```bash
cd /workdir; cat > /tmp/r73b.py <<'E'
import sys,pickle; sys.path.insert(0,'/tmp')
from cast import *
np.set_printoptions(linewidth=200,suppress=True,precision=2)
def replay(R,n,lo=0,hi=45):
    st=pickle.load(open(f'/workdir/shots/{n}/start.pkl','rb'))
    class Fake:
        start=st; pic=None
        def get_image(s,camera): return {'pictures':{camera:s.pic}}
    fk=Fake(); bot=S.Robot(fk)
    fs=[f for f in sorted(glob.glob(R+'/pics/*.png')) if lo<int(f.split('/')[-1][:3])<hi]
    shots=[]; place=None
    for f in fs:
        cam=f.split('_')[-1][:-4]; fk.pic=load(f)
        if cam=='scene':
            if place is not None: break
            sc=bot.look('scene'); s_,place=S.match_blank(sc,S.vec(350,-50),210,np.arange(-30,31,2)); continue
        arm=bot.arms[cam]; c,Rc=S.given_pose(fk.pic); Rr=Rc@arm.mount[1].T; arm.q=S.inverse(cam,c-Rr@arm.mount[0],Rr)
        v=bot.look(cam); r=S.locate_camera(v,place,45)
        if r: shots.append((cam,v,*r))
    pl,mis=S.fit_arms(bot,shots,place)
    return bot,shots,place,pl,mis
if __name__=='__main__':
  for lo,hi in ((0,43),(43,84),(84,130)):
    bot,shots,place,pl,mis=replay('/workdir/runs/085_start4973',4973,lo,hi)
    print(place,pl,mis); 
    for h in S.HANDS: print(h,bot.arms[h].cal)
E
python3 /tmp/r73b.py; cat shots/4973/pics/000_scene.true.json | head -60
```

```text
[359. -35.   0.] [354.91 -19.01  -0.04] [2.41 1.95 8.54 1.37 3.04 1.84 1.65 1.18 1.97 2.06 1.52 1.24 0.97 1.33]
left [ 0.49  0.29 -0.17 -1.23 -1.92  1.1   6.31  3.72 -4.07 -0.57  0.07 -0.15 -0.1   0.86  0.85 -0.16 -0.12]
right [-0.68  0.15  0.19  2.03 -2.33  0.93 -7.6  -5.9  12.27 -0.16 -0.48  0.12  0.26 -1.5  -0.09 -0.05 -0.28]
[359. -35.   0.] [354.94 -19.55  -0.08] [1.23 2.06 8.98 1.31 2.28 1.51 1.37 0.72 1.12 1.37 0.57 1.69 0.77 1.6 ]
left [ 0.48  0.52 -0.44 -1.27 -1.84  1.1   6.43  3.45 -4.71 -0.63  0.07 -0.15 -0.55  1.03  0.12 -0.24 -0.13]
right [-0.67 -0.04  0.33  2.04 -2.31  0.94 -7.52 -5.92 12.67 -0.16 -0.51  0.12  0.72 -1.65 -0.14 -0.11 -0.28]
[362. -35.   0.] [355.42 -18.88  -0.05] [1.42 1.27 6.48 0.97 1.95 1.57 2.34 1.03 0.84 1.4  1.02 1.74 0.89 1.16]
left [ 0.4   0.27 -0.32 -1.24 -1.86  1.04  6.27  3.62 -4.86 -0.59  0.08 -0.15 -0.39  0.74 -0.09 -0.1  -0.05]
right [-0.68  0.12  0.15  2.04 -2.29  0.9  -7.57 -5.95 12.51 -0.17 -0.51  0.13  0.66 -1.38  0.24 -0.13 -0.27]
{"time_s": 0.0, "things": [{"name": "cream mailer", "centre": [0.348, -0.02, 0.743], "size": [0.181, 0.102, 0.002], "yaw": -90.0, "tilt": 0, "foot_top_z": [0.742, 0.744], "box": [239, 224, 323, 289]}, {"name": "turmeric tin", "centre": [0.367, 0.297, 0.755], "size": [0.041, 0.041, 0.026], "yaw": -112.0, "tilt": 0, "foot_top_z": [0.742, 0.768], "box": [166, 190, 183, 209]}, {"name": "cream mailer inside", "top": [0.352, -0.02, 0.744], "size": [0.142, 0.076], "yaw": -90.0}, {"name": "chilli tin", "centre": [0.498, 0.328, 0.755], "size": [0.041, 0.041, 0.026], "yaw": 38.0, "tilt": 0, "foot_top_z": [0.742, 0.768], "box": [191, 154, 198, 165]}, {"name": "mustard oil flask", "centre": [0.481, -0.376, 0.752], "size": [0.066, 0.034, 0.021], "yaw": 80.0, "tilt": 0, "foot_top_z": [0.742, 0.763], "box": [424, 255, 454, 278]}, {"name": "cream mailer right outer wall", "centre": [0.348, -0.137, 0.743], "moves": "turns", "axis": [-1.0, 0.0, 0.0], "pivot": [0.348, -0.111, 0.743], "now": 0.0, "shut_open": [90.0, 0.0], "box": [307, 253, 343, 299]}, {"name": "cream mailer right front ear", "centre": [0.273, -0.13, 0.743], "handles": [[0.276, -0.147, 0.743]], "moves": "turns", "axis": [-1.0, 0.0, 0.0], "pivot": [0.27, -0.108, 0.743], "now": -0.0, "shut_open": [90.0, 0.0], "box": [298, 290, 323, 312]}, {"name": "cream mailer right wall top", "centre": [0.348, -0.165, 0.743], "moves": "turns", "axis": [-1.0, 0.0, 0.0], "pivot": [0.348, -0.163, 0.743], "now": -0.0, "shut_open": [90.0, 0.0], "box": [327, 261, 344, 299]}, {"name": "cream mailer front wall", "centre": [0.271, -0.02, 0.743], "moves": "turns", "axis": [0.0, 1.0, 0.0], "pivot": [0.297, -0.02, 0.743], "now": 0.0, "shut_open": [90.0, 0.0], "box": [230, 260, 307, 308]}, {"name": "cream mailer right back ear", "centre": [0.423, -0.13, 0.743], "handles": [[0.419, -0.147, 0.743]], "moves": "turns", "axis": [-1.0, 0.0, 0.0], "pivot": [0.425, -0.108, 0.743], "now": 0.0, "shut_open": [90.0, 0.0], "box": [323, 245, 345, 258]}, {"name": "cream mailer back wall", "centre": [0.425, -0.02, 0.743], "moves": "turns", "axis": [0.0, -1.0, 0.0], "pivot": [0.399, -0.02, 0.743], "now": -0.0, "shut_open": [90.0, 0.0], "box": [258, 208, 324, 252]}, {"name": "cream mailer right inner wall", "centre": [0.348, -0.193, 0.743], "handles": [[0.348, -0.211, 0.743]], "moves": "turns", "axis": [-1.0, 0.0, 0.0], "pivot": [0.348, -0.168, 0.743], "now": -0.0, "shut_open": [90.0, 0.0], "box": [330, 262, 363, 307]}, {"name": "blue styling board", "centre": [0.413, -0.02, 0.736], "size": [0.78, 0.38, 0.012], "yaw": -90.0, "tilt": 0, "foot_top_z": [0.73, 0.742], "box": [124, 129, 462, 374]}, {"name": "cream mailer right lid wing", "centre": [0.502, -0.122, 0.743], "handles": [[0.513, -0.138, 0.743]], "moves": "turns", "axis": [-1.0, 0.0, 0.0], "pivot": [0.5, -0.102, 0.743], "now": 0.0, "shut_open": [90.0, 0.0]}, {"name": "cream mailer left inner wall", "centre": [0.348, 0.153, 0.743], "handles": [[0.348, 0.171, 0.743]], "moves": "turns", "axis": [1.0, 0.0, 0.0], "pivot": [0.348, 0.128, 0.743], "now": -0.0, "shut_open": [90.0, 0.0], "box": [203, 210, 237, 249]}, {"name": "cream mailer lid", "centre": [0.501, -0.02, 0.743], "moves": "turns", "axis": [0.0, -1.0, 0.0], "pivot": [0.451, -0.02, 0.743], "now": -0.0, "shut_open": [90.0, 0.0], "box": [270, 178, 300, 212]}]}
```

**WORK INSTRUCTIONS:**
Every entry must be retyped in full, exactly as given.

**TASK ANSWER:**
```bash
cd /workdir; cat > /tmp/r73b.py <<'E'
import sys,pickle; sys.path.insert(0,'/tmp')
from cast import *
np.set_printoptions(linewidth=200,suppress=True,precision=2)
def replay(R,n,lo=0,hi=45):
    st=pickle.load(open(f'/workdir/shots/{n}/start.pkl','rb'))
    class Fake:
        start=st; pic=None
        def get_image(s,camera): return {'pictures':{camera:s.pic}}
    fk=Fake(); bot=S.Robot(fk)
    fs=[f for f in sorted(glob.glob(R+'/pics/*.png')) if lo<int(f.split('/')[-1][:3])<hi]
    shots=[]; place=None
    for f in fs:
        cam=f.split('_')[-1][:-4]; fk.pic=load(f)
        if cam=='scene':
            if place is not None: break
            sc=bot.look('scene'); s_,place=S.match_blank(sc,S.vec(350,-50),210,np.arange(-30,31,2)); continue
        arm=bot.arms[cam]; c,Rc=S.given_pose(fk.pic); Rr=Rc@arm.mount[1].T; arm.q=S.inverse(cam,c-Rr@arm.mount[0],Rr)
        v=bot.look(cam); r=S.locate_camera(v,place,45)
        if r: shots.append((cam,v,*r))
    pl,mis=S.fit_arms(bot,shots,place)
    return bot,shots,place,pl,mis
if __name__=='__main__':
  for lo,hi in ((0,43),(43,84),(84,130)):
    bot,shots,place,pl,mis=replay('/workdir/runs/085_start4973',4973,lo,hi)
    print(place,pl,mis); 
    for h in S.HANDS: print(h,bot.arms[h].cal)
E
python3 /tmp/r73b.py; cat shots/4973/pics/000_scene.true.json | head -60
```

```text
[359. -35.   0.] [354.91 -19.01  -0.04] [2.41 1.95 8.54 1.37 3.04 1.84 1.65 1.18 1.97 2.06 1.52 1.24 0.97 1.33]
left [ 0.49  0.29 -0.17 -1.23 -1.92  1.1   6.31  3.72 -4.07 -0.57  0.07 -0.15 -0.1   0.86  0.85 -0.16 -0.12]
right [-0.68  0.15  0.19  2.03 -2.33  0.93 -7.6  -5.9  12.27 -0.16 -0.48  0.12  0.26 -1.5  -0.09 -0.05 -0.28]
[359. -35.   0.] [354.94 -19.55  -0.08] [1.23 2.06 8.98 1.31 2.28 1.51 1.37 0.72 1.12 1.37 0.57 1.69 0.77 1.6 ]
left [ 0.48  0.52 -0.44 -1.27 -1.84  1.1   6.43  3.45 -4.71 -0.63  0.07 -0.15 -0.55  1.03  0.12 -0.24 -0.13]
right [-0.67 -0.04  0.33  2.04 -2.31  0.94 -7.52 -5.92 12.67 -0.16 -0.51  0.12  0.72 -1.65 -0.14 -0.11 -0.28]
[362. -35.   0.] [355.42 -18.88  -0.05] [1.42 1.27 6.48 0.97 1.95 1.57 2.34 1.03 0.84 1.4  1.02 1.74 0.89 1.16]
left [ 0.4   0.27 -0.32 -1.24 -1.86  1.04  6.27  3.62 -4.86 -0.59  0.08 -0.15 -0.39  0.74 -0.09 -0.1  -0.05]
right [-0.68  0.12  0.15  2.04 -2.29  0.9  -7.57 -5.95 12.51 -0.17 -0.51  0.13  0.66 -1.38  0.24 -0.13 -0.27]
{"time_s": 0.0, "things": [{"name": "cream mailer", "centre": [0.348, -0.02, 0.743], "size": [0.181, 0.102, 0.002], "yaw": -90.0, "tilt": 0, "foot_top_z": [0.742, 0.744], "box": [239, 224, 323, 289]}, {"name": "turmeric tin", "centre": [0.367, 0.297, 0.755], "size": [0.041, 0.041, 0.026], "yaw": -112.0, "tilt": 0, "foot_top_z": [0.742, 0.768], "box": [166, 190, 183, 209]}, {"name": "cream mailer inside", "top": [0.352, -0.02, 0.744], "size": [0.142, 0.076], "yaw": -90.0}, {"name": "chilli tin", "centre": [0.498, 0.328, 0.755], "size": [0.041, 0.041, 0.026], "yaw": 38.0, "tilt": 0, "foot_top_z": [0.742, 0.768], "box": [191, 154, 198, 165]}, {"name": "mustard oil flask", "centre": [0.481, -0.376, 0.752], "size": [0.066, 0.034, 0.021], "yaw": 80.0, "tilt": 0, "foot_top_z": [0.742, 0.763], "box": [424, 255, 454, 278]}, {"name": "cream mailer right outer wall", "centre": [0.348, -0.137, 0.743], "moves": "turns", "axis": [-1.0, 0.0, 0.0], "pivot": [0.348, -0.111, 0.743], "now": 0.0, "shut_open": [90.0, 0.0], "box": [307, 253, 343, 299]}, {"name": "cream mailer right front ear", "centre": [0.273, -0.13, 0.743], "handles": [[0.276, -0.147, 0.743]], "moves": "turns", "axis": [-1.0, 0.0, 0.0], "pivot": [0.27, -0.108, 0.743], "now": -0.0, "shut_open": [90.0, 0.0], "box": [298, 290, 323, 312]}, {"name": "cream mailer right wall top", "centre": [0.348, -0.165, 0.743], "moves": "turns", "axis": [-1.0, 0.0, 0.0], "pivot": [0.348, -0.163, 0.743], "now": -0.0, "shut_open": [90.0, 0.0], "box": [327, 261, 344, 299]}, {"name": "cream mailer front wall", "centre": [0.271, -0.02, 0.743], "moves": "turns", "axis": [0.0, 1.0, 0.0], "pivot": [0.297, -0.02, 0.743], "now": 0.0, "shut_open": [90.0, 0.0], "box": [230, 260, 307, 308]}, {"name": "cream mailer right back ear", "centre": [0.423, -0.13, 0.743], "handles": [[0.419, -0.147, 0.743]], "moves": "turns", "axis": [-1.0, 0.0, 0.0], "pivot": [0.425, -0.108, 0.743], "now": 0.0, "shut_open": [90.0, 0.0], "box": [323, 245, 345, 258]}, {"name": "cream mailer back wall", "centre": [0.425, -0.02, 0.743], "moves": "turns", "axis": [0.0, -1.0, 0.0], "pivot": [0.399, -0.02, 0.743], "now": -0.0, "shut_open": [90.0, 0.0], "box": [258, 208, 324, 252]}, {"name": "cream mailer right inner wall", "centre": [0.348, -0.193, 0.743], "handles": [[0.348, -0.211, 0.743]], "moves": "turns", "axis": [-1.0, 0.0, 0.0], "pivot": [0.348, -0.168, 0.743], "now": -0.0, "shut_open": [90.0, 0.0], "box": [330, 262, 363, 307]}, {"name": "blue styling board", "centre": [0.413, -0.02, 0.736], "size": [0.78, 0.38, 0.012], "yaw": -90.0, "tilt": 0, "foot_top_z": [0.73, 0.742], "box": [124, 129, 462, 374]}, {"name": "cream mailer right lid wing", "centre": [0.502, -0.122, 0.743], "handles": [[0.513, -0.138, 0.743]], "moves": "turns", "axis": [-1.0, 0.0, 0.0], "pivot": [0.5, -0.102, 0.743], "now": 0.0, "shut_open": [90.0, 0.0]}, {"name": "cream mailer left inner wall", "centre": [0.348, 0.153, 0.743], "handles": [[0.348, 0.171, 0.743]], "moves": "turns", "axis": [1.0, 0.0, 0.0], "pivot": [0.348, 0.128, 0.743], "now": -0.0, "shut_open": [90.0, 0.0], "box": [203, 210, 237, 249]}, {"name": "cream mailer lid", "centre": [0.501, -0.02, 0.743], "moves": "turns", "axis": [0.0, -1.0, 0.0], "pivot": [0.451, -0.02, 0.743], "now": -0.0, "shut_open": [90.0, 0.0], "box": [270, 178, 300, 212]}]}
```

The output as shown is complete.